Just write what you think about Beato informed opinion...

I like him because he spoke bluntly and is enthusiast musician ...

 

 

https://www.youtube.com/watch?v=mQoWUtsVFV0

128x128mahgister

@stuartk ,

Yeah, and other reasons the ATL area colleges and promoters support (jazz) musicians a lot. Kinda similar to when back in our day when a lot of music groups went to (toured) college campuses cause the had the already built facilities to hold such venues for students with a somewhat disposable income, and reasons to party! And the Culture of Jazz too, of course!

@mahgister 

I don't think that young people right now are into jazz...

It would seem implausible. Nobody has done a recent study on the subject, and I doubt it is a pressing matter for anyone at this point, so I would say that you just may be right!

@ezwind

...right now I'd have to say it's on a downward arc. That's not to say that jazz music itself isn't in a good place - there are many really good, young jazz artists out there these days. We just need more people to go and see them.

I have read that a number of great jazz clubs closed due to the pandemic. A couple were in NYC. Most jazz musicians, I assume, make their money performing live. Hence, I agree that if you do not support jazz by going to shows, the genre will continue to diminish. 

@devinplombier

Sadly, I read the news.

And while Canada has provided us with Joni Mitchell, Neil Young, Cowboy Junkies, and the Guess Who..that is just not enough to entice me to buy a gun and form a militia of like-minded folks who want to make Canada pay for their aging fleet of musical geniuses.

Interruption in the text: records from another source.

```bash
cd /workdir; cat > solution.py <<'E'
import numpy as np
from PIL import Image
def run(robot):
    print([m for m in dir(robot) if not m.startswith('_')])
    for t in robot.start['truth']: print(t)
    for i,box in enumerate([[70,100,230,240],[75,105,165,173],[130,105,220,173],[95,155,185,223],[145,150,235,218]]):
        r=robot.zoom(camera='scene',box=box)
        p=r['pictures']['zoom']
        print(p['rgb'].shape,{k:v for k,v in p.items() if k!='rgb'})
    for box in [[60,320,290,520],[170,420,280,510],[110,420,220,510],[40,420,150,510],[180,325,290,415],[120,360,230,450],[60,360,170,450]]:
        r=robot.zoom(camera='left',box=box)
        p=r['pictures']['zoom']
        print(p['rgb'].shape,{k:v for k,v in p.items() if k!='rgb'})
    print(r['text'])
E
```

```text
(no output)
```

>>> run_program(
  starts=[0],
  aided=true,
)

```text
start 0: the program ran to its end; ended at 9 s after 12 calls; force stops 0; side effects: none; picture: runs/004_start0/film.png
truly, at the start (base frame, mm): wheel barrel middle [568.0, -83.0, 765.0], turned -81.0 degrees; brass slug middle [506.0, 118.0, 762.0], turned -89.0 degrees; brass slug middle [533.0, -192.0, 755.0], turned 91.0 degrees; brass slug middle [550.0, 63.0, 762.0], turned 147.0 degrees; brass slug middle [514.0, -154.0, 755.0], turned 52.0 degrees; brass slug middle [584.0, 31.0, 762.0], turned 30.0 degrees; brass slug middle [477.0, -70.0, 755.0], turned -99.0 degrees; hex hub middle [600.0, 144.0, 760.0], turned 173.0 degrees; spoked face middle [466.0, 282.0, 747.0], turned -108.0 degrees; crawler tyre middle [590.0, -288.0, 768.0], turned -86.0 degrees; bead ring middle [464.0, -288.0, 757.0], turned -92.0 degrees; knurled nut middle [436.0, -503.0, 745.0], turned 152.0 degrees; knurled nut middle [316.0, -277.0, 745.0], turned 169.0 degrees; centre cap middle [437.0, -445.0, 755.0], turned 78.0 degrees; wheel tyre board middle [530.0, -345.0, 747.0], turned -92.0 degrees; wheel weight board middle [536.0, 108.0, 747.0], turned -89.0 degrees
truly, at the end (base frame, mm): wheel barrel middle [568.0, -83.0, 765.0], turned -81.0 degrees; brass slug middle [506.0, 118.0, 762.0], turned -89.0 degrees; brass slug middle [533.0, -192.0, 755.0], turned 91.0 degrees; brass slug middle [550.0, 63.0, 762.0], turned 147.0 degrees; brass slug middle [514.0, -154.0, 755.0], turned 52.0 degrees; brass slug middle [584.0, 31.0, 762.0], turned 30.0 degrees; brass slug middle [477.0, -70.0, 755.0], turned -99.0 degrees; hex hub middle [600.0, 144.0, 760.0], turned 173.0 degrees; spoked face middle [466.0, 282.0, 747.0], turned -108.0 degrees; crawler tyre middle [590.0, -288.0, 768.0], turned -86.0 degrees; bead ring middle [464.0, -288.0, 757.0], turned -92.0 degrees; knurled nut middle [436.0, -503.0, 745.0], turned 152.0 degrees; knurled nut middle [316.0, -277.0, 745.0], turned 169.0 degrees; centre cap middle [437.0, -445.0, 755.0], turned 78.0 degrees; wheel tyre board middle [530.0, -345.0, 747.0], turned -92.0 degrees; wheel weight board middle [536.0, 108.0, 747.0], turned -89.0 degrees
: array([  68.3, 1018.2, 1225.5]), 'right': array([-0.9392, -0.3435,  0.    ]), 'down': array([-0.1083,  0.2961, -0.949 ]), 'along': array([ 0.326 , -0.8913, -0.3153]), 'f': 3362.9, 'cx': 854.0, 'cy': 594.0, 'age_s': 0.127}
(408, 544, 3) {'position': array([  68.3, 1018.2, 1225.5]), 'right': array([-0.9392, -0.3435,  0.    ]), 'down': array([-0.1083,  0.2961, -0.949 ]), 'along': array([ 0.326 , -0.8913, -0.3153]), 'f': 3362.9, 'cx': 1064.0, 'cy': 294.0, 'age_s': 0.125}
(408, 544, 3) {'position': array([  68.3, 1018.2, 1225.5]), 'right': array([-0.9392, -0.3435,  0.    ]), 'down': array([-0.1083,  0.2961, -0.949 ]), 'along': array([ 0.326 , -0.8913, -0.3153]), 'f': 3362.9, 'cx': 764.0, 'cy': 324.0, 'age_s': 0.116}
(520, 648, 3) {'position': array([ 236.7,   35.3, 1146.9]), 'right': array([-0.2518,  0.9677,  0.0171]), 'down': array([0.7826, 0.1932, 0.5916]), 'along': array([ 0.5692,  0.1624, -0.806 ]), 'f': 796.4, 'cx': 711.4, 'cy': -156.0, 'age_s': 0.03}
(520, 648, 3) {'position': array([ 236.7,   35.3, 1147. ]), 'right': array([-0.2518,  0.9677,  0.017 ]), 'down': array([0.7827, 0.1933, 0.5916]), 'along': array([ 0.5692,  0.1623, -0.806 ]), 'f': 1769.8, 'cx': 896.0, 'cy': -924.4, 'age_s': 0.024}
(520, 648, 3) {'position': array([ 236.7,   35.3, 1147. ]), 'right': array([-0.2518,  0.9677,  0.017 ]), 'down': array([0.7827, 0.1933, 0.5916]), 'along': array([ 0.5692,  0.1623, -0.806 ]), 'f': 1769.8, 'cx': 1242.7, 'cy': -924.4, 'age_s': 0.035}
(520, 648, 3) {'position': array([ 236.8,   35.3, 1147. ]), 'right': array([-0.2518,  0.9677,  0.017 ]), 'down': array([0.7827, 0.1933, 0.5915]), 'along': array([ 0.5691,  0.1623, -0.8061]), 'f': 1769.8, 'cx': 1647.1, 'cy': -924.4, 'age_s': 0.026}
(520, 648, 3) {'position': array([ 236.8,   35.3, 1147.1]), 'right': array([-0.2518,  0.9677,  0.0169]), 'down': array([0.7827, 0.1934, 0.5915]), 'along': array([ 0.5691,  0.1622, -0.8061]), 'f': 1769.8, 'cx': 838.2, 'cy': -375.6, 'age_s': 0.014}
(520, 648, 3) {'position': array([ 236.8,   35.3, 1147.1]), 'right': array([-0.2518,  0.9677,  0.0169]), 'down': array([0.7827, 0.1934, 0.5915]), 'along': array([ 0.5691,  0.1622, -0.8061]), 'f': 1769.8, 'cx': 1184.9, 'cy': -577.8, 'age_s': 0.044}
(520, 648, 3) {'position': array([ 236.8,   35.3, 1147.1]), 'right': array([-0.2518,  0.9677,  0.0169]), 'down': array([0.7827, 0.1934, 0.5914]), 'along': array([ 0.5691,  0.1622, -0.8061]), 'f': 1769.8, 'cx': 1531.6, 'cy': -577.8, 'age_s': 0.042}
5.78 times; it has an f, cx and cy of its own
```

And as no one has yet to point out, if Canada becomes a state, we will have one heck of a wall to build! 

I have no idea where you get your facts from. Some guy from a paper he wrote in the UK?

Here’s factual, digitally video recorded, dated and empirical evidence even Stevie Wonder and Ray Charles could see. Drone pilot Phin Percy shot this awesome aerial video of the big New Orleans Jazz Fest crowd last weekend. 04/27/2016

Please watch the entire video. Aerial view of the 2022 45th Annual Jazz Fest | Atlanta GA.

You read me wrong...

I never say that there is not many young in jazz...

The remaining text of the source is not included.